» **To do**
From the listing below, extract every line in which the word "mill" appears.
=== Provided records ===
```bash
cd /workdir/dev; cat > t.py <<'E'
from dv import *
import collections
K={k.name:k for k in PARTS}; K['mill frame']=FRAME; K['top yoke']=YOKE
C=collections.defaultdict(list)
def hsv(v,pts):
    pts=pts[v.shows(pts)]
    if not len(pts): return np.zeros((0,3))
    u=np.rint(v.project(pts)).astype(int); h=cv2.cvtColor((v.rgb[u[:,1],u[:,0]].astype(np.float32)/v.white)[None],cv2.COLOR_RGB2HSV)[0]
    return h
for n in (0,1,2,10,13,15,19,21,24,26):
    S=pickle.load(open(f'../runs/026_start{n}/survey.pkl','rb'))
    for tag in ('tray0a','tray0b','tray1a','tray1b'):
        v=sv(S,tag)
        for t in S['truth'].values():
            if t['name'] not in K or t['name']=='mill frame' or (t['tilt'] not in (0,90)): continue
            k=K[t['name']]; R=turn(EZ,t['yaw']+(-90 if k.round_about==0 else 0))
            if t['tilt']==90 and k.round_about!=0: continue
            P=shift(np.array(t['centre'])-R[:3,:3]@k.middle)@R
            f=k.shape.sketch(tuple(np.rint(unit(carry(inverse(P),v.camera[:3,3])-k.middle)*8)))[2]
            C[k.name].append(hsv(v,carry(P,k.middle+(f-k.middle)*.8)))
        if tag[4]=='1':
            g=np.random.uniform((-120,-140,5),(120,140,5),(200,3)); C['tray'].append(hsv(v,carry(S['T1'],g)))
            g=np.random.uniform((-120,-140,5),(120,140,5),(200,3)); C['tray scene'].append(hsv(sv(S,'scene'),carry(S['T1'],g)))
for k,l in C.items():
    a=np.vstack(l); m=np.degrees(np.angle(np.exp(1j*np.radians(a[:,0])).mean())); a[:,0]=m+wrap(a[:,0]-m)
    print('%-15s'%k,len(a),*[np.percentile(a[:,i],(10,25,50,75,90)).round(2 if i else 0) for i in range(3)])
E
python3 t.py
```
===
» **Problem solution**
K={k.name:k for k in PARTS}; K['mill frame']=FRAME; K['top yoke']=YOKE
            if t['name'] not in K or t['name']=='mill frame' or (t['tilt'] not in (0,90)): continue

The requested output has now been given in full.